The upcoming earnings call will be a chance for Niccol and the rest of the management team to prove to analysts why the path forward will be one worth taking for investors. Specifically, they should watch to see how the CEO touches on improvements to the customer and employee experience, the cost of those improvements, and if they coincide with remodeling stores or building new ones to resemble the classic cafe style. Maybe we’ll get new food and drink offerings to enrich that style.

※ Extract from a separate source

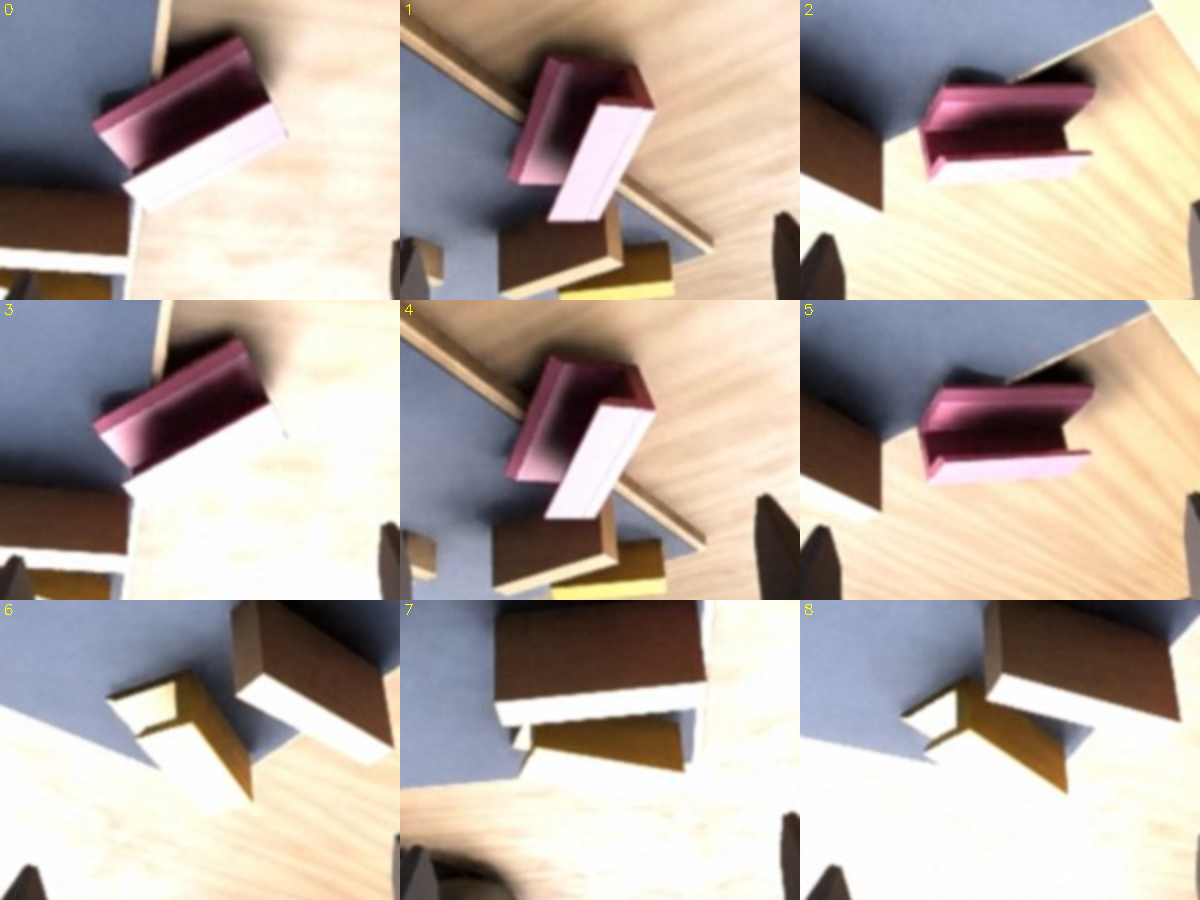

The company’s second biggest market, China, had been its greatest growth catalyst but has since turned into its biggest pain point. In the video, Niccol said that the U.S. would be the priority in the near term and Starbucks would focus on returning China and the rest of the international business to growth.

All told, the message calls for Starbucks to return to its roots and restore its brand.

The turnaround is far from complete

Starbucks is at a crossroads. The stock is roughly the same price today as it was five years ago, and investors are growing impatient with the company’s overpromising and underdelivering. It desperately needed new leadership, and Niccol could be the person to steer the ship in the right direction. But until there are meaningful signs of improvement, the company will likely remain in wait-and-see mode.

The good news is that the results aren’t terrible. The company is still highly profitable and can more than afford its dividend with earnings. The yield is solid, especially compared to what investors can get from a consumer discretionary exchange-traded fund or an S&P 500 index fund.

Investors who believe in the brand and agree with Niccol that its problems are solvable may do well to buy shares of the coffee chain. But Starbucks could remain a volatile stock until it lays its new foundation and Wall Street digests management’s plans for the company’s future.